Consider
$$f(x,y) =\begin{cases} \frac{xy}{\sqrt{x^2 +y^2}
} & (x,y)\neq (0,0) \\
0 & (x,y)=(0,0)
\end{cases}$$
Show that $f(x,y)$ is continuous at $(0,0)$.
My method
We have,
$|f(x,y)-0| = |x||\frac{y}{\sqrt{x^2 +y^2}}| < \delta\cdot1$.
Consider, $\delta<\varepsilon$. ($\delta>0$)
Then for any $\varepsilon > 0$, there exists a $\delta<\varepsilon$ such that $|f(x,y)-0|<\varepsilon$ for all $(x,y)$ that satisfies the inequation $x^2 +y^2 < \delta^2$. Hence, $f(x,y)$ is continuous at $(0,0)$.
Is this proof correct?
Best Answer
Your choice of $\delta$ works. Indeed, choosing $\delta = \varepsilon$ works as well; don't forget, if you were to choose this, then $\sqrt{x^2 + y^2} < \delta$ if and only if $\sqrt{x^2 + y^2} < \varepsilon$.
What's not so clear from your proof is why this choice works. You need to work on your mathematical exposition. The last we see any specifics about $f(x, y)$ is the first line. After this, the choice of $\delta$ is merely asserted. What is it about this function $f(x, y)$ that makes this choice of $\delta$ appropriate?
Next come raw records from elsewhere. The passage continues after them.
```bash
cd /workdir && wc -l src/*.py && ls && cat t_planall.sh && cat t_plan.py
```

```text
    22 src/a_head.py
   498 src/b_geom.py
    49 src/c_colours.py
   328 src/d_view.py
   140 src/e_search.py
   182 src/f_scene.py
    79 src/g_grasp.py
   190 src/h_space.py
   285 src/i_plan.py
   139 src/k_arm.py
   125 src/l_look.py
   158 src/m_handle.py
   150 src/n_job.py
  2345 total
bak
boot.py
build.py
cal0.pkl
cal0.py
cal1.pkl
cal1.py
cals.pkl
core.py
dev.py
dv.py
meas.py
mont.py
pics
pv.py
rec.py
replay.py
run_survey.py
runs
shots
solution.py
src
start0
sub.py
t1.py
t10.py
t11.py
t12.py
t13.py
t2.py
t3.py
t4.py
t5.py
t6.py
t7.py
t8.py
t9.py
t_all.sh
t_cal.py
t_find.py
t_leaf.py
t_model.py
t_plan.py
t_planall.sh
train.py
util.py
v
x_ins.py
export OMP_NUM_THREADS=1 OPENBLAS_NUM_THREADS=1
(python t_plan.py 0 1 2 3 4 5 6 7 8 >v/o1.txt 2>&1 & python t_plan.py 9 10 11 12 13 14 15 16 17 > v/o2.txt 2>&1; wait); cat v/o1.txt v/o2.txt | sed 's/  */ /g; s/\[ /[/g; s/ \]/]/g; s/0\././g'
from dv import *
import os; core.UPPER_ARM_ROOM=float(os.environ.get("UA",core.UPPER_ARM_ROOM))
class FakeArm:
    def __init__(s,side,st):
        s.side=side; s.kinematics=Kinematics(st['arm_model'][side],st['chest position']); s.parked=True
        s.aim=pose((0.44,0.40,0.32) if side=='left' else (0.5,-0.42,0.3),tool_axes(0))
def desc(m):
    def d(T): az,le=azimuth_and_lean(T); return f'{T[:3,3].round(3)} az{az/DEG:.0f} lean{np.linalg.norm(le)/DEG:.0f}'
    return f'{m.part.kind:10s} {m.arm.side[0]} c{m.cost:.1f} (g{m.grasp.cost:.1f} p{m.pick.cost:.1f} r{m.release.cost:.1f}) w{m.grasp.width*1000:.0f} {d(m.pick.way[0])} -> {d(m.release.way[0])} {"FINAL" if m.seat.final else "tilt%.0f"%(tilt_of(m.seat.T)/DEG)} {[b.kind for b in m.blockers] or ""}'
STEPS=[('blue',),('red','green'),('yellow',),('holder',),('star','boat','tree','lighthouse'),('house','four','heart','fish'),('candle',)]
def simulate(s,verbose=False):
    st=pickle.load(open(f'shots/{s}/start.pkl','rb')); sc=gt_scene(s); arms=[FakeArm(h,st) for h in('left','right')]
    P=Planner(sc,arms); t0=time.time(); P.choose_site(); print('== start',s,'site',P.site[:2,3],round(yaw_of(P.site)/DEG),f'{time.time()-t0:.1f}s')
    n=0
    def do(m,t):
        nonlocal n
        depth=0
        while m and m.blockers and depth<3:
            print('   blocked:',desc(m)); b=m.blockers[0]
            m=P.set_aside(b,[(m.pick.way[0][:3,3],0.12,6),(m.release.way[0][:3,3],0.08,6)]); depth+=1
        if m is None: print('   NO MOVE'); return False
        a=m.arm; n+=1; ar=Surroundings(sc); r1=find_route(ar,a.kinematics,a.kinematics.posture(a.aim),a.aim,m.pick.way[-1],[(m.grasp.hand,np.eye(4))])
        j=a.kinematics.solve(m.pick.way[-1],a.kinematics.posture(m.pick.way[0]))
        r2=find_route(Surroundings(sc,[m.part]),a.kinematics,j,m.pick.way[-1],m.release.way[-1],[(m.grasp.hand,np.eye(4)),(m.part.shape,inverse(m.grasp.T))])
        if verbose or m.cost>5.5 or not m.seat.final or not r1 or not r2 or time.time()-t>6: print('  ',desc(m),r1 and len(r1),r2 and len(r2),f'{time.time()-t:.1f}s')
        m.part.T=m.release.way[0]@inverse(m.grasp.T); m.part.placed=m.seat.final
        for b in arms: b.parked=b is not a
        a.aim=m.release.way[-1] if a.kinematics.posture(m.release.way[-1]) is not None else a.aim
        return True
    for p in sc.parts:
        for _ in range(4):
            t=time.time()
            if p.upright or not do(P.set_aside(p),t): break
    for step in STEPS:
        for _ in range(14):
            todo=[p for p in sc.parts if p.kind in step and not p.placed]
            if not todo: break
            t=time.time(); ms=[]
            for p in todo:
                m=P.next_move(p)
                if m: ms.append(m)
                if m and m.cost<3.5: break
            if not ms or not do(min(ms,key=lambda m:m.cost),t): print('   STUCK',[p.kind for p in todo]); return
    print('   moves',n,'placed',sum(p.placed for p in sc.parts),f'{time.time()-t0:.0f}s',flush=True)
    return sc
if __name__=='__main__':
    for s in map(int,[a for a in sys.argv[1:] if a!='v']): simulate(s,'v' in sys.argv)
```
Here's an argument that I think your proof is missing. Note that $$x^2 + y^2 \ge y^2$$ as $x^2 \ge 0$. Taking the square root of both sides, $$\sqrt{x^2 + y^2} \ge |y|,$$ hence $$\left|\frac{y}{\sqrt{x^2 + y^2}}\right| \le 1 \implies |x| \left|\frac{y}{\sqrt{x^2 + y^2}}\right| \le |x| \le \sqrt{x^2 + y^2},$$ by a similar argument as above, involving $x$ instead of $y$. Thus, if we assume $0 < \sqrt{x^2 + y^2} < \varepsilon$, then $$|x| \left|\frac{y}{\sqrt{x^2 + y^2}}\right| < \varepsilon,$$ which implies $|f(x, y) - 0| < \varepsilon$.